India Drie is te veel: de EU, India en de doodstraf

Door Bikram Jeet Batra - advocaat in New Dehli en onderzoeker

In augustus 2004 voerde India haar eerste executie uit na een de facto moratorium op het voltrekken van vonnissen van meer dan zes jaar. Hoewel een groot aantal mensen in India jaarlijks ter dood wordt veroordeeld, zijn de laatste decennia maar zelden executies uitgevoerd het exacte aantal is niet publiekelijk bekend. Campagnes voor afschaffing van de doodstraf zijn er maar sporadisch. Ze duiken slechts vlak voor een executie op en nadat een bepaalde zaak is afgerond, verliezen ze snel de aandacht.

In een dergelijk klimaat heeft de anti-doodstraf campagne in India alle steun nodig die het kan krijgen; met name van jurisdicties waar de afschaffing van de doodstraf niet heeft geleid tot groeiende misdaadcijfers.

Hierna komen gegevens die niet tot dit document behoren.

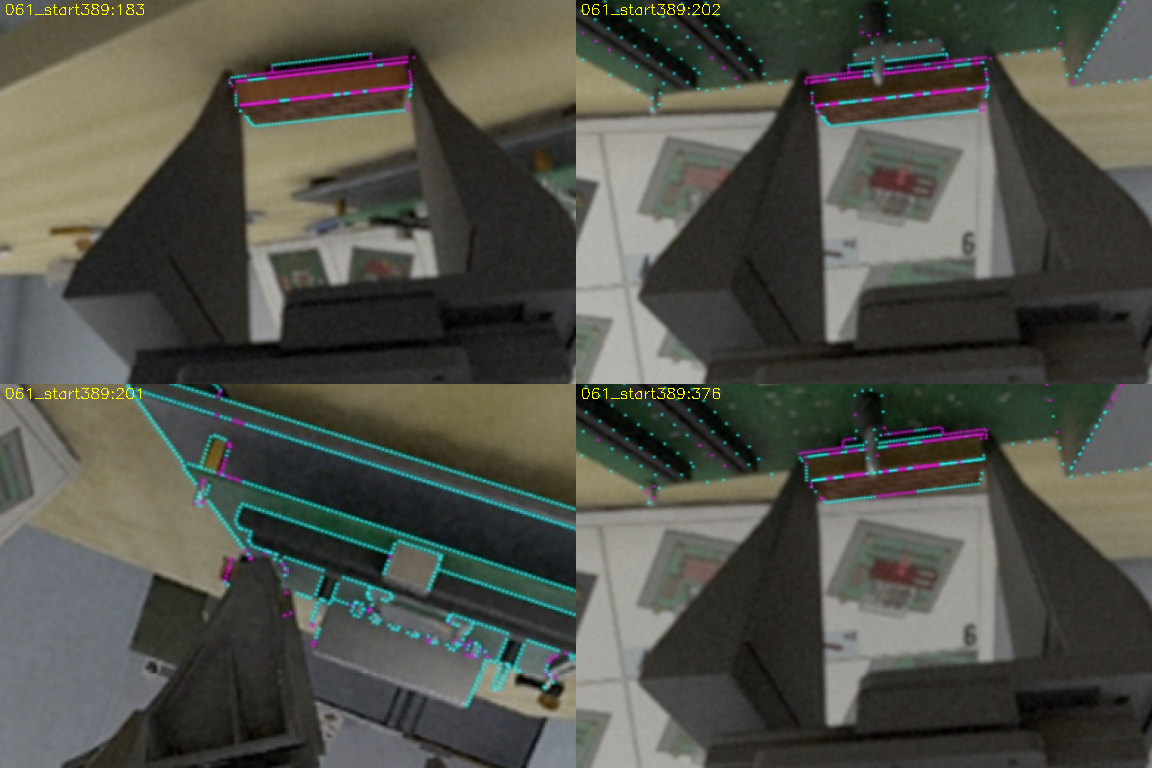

De Europese Unie is met haar duidelijke positie inzake de doodstraf in derde landen en haar streven naar een wereldwijde afschaffing, een natuurlijke bondgenoot van de anti-doodstraf campagne in India. Desalniettemin menen critici dat de EU niet genoeg doet om de druk op de Indiase regering op dit cruciale onderwerp op te voeren. Hoewel de EU de kwestie op verschillende internationale fora naar voren heeft gebracht en zelfs voor de laatste executie in augustus 2004 een demarche heeft uitgevoerd, deinst zij terug voor bilaterale gesprekken met de Indiase regering over de doodstraf. De komende EU-India top in september 2005 biedt de EU de mogelijkheid -met het Verenigd Koninkrijk (VK) als voorzitter - het punt ter discussie te stellen en aan te dringen op afschaffing.

De timing kan daarnaast niet beter. Vandaag de dag hebben 120 landen de doodstraf bij wet of in de praktijk afgeschaft en in de laatste tien jaar was er een gemiddelde van drie landen per jaar die de doodstraf hebben afgeschaft. De afgelopen maanden verscheen een aantal berichten in diverse media waarin anonieme bronnen van het Indiase ministerie van Binnenlandse Zaken werden geciteerd. Die meldden dat er een wet in de maak is die de doodstraf zou moeten afschaffen. Ze gaven echter geen indicatie van een tijdsschema. De verschillende lekken suggereren dat er een groep is binnen de regering die afschaffing voorstaat en nu test hoe de vlag erbij staat. Met de afschaffing van de doodstraf als voornaamste doel, moet de EU niet alleen blijven ijveren voor wetgevende maatregelen, maar India ook stimuleren om toe te treden tot het Tweede Optionele Protocol bij het Internationaal Verdrag inzake Burgerlijke en Politieke Rechten. Zo kan India haar intentie aan de internationale gemeente verklaren om de doodstraf af te schaffen.

De EU kan ook aandacht vragen voor een aantal gerelateerde onderwerpen. Hoewel de laatste executie in India werd uitgevoerd onder uitvoerige aandacht van de media, is er weinig bekend over voorgaande executies. Het gebruik van de doodstraf in India blijft gehuld in stilzwijgen en mysterie. Ook hier is de richtlijn van het het beleid van de EU ten aanzien van derde landen inzake de doodstraf, buitengewoon duidelijk: 'Als het gebruik blijft gehandhaafd, zal de EU benadrukken dat staten () maximale transparantie over het gebruik zouden moeten geven.'

De EU kan de media-aandacht rond de komende top gebruiken om de paradox te benadrukken die de grootste democratie in de wereld haar in het verleden uitgevoerde executies geheim houdt. De druk van de EU zou ervoor kunnen zorgen dat de dringend benodigde informatie over een aantal personen in de dodencel vrijkomt. Dit aantal blijft groeien, omdat de rechterlijke macht steeds meer mensen ter dood veroordeeld. Berichten in de media suggereren dat er 1140 Indiërs wachten op hun executie. Er zou meer bekend moeten zijn over hun situatie, in het bijzonder over hun toegang tot rechterlijke bijstand, de kwaliteit van het bewijs in hun rechtszaak en -cruciaal -, hoe lang zij in de dodencel moeten verblijven.

Dit zijn geen makkelijke onderwerpen om te bespreken met een Indiase regering die behoedzaam is voor bemoeienissen in binnenlandse aangelegenheden. Maar er is geen beter moment voor de EU en het VK om de groeiende internationale consensus tegen de doodstraf naar voren te halen en te verzekeren dat voor de doodstraf geen plaats is in een land dat een grotere en meer permanente rol wil spelen in de internationale gemeenschap.